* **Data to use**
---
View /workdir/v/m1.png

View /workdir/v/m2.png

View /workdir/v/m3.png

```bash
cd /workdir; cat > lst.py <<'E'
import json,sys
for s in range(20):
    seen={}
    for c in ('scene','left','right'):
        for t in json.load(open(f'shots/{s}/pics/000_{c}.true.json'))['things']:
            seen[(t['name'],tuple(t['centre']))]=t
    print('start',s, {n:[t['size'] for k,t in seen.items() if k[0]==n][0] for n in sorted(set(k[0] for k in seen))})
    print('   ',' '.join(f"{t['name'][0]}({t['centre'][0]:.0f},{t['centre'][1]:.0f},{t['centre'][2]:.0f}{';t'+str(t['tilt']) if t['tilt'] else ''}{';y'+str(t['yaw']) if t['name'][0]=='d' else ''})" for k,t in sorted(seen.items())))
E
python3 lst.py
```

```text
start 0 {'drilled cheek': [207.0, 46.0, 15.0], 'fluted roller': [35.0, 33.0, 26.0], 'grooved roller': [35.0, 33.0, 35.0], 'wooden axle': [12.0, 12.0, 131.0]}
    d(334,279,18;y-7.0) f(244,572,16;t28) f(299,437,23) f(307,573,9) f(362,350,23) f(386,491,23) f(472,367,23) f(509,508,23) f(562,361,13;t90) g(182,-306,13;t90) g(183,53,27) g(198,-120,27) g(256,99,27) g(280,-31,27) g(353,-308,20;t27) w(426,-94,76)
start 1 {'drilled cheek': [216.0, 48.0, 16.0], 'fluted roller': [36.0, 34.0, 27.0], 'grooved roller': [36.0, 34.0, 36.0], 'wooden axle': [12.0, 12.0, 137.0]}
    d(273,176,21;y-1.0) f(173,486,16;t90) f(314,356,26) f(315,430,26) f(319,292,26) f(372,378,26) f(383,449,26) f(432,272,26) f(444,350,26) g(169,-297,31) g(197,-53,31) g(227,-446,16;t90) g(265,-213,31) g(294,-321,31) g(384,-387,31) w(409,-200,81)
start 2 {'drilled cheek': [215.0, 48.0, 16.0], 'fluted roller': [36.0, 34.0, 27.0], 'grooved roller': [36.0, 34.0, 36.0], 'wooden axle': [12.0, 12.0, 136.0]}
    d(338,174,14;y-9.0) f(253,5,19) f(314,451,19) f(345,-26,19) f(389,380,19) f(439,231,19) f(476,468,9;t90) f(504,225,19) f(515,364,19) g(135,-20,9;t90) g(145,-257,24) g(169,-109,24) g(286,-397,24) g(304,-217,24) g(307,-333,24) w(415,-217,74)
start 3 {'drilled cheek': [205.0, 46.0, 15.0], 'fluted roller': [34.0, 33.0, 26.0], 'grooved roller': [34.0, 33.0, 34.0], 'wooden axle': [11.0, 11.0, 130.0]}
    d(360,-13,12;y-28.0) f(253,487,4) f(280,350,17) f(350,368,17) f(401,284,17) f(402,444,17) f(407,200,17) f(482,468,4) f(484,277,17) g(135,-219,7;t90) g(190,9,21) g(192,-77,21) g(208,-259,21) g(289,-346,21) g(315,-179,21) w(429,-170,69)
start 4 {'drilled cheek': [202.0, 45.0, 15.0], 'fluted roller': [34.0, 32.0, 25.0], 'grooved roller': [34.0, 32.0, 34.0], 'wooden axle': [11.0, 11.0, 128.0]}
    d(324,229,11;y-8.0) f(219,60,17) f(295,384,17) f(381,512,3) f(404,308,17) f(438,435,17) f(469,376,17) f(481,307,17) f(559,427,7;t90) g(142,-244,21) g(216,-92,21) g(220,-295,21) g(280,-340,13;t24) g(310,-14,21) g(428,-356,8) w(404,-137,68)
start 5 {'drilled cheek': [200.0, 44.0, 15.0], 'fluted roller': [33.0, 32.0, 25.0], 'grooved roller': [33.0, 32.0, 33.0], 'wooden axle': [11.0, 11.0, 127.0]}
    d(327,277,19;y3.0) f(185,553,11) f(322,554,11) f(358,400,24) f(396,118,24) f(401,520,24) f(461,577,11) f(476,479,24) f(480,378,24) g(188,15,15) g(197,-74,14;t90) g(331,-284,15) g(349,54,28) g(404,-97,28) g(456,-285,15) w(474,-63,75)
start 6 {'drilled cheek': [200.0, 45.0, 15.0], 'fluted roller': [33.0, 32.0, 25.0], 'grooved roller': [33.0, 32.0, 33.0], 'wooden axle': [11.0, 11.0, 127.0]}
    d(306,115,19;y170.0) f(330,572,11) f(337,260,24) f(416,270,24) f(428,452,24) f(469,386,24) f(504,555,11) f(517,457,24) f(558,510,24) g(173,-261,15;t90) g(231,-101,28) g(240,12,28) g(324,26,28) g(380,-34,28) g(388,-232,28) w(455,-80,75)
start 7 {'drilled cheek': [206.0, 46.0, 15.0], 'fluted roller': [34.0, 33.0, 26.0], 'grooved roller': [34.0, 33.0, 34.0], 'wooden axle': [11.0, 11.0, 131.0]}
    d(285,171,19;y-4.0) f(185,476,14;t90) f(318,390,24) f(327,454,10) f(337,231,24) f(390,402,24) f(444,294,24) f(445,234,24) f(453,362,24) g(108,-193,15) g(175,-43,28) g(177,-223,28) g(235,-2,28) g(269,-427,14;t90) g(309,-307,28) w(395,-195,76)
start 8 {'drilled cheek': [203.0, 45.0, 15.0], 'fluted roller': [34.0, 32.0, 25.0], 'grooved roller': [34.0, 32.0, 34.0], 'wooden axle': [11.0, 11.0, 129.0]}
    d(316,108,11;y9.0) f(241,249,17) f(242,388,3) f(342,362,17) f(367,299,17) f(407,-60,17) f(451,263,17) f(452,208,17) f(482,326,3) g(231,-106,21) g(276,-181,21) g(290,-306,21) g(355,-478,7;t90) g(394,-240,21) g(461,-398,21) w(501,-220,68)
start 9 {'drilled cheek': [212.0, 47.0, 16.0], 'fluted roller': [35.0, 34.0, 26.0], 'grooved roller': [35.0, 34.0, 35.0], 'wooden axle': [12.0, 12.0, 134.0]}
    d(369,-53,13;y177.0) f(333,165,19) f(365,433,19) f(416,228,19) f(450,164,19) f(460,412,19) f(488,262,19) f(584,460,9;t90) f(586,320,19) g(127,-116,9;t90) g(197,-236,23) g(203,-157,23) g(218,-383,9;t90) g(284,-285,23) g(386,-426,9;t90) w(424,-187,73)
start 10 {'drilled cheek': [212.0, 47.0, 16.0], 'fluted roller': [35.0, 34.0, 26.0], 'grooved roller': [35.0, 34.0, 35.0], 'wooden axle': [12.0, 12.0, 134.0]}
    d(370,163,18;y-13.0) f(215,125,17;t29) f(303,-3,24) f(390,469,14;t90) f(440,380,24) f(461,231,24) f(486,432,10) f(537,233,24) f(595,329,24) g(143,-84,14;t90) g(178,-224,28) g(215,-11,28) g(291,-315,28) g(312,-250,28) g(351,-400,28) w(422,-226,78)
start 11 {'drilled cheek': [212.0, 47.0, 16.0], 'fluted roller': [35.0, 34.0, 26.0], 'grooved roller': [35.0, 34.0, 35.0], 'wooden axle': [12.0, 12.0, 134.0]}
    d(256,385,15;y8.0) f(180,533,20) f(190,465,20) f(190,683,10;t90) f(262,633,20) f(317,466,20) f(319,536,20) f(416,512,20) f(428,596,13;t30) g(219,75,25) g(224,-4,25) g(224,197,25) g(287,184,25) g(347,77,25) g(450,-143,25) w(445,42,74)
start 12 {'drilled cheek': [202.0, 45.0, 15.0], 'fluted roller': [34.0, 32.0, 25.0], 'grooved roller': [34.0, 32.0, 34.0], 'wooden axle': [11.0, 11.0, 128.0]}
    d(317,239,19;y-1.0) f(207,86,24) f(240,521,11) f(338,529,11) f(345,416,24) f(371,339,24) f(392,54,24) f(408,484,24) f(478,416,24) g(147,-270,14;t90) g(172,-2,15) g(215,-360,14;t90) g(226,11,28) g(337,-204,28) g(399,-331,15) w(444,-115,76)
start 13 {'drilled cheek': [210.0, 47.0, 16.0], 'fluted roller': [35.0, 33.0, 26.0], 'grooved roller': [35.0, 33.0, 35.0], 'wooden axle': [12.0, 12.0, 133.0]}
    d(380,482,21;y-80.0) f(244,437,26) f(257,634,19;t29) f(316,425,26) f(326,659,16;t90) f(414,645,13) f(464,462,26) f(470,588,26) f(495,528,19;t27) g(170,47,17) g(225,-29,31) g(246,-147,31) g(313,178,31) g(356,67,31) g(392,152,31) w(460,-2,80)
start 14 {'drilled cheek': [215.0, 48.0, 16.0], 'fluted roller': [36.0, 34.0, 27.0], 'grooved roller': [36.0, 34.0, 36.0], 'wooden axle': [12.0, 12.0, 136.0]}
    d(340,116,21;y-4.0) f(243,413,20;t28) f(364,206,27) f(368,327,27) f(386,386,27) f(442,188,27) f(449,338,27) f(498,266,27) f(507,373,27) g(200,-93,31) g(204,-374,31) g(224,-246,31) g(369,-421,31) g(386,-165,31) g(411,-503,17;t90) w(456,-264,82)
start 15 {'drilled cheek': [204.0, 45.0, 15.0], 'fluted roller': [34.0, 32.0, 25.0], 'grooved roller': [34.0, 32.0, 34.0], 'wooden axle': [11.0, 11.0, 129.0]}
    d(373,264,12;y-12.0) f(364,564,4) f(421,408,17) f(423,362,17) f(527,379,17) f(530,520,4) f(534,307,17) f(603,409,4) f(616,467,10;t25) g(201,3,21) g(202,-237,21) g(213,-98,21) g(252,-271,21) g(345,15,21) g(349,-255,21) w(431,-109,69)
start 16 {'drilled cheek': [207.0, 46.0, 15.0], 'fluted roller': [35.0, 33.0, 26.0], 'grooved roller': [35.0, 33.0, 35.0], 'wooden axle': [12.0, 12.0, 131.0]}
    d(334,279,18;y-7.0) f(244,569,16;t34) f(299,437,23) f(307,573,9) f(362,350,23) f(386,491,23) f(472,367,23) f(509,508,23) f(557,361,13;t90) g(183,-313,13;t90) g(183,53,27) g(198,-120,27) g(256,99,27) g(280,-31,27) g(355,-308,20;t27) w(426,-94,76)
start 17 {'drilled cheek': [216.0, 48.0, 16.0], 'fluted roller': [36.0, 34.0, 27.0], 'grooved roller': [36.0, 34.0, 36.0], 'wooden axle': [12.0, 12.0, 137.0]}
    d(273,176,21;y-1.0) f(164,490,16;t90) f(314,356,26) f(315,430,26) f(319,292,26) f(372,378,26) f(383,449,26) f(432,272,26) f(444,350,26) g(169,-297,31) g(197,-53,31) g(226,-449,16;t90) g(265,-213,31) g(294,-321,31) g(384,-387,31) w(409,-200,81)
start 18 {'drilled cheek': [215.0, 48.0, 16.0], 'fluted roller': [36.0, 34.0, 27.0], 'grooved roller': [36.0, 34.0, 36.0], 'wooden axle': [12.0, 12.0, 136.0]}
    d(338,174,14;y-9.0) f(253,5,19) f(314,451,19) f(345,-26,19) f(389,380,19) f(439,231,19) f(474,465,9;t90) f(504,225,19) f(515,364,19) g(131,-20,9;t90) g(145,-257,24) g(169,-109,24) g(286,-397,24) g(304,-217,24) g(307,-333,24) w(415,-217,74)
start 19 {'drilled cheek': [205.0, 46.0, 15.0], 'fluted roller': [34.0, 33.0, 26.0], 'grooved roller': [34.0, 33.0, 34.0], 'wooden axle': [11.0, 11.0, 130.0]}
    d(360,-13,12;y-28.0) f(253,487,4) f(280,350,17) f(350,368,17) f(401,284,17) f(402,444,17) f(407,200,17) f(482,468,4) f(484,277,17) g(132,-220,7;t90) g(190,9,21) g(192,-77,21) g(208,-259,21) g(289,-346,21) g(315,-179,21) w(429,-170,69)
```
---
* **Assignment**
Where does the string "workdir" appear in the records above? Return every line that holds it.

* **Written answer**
View /workdir/v/m1.png
View /workdir/v/m2.png
View /workdir/v/m3.png
cd /workdir; cat > lst.py <<'E'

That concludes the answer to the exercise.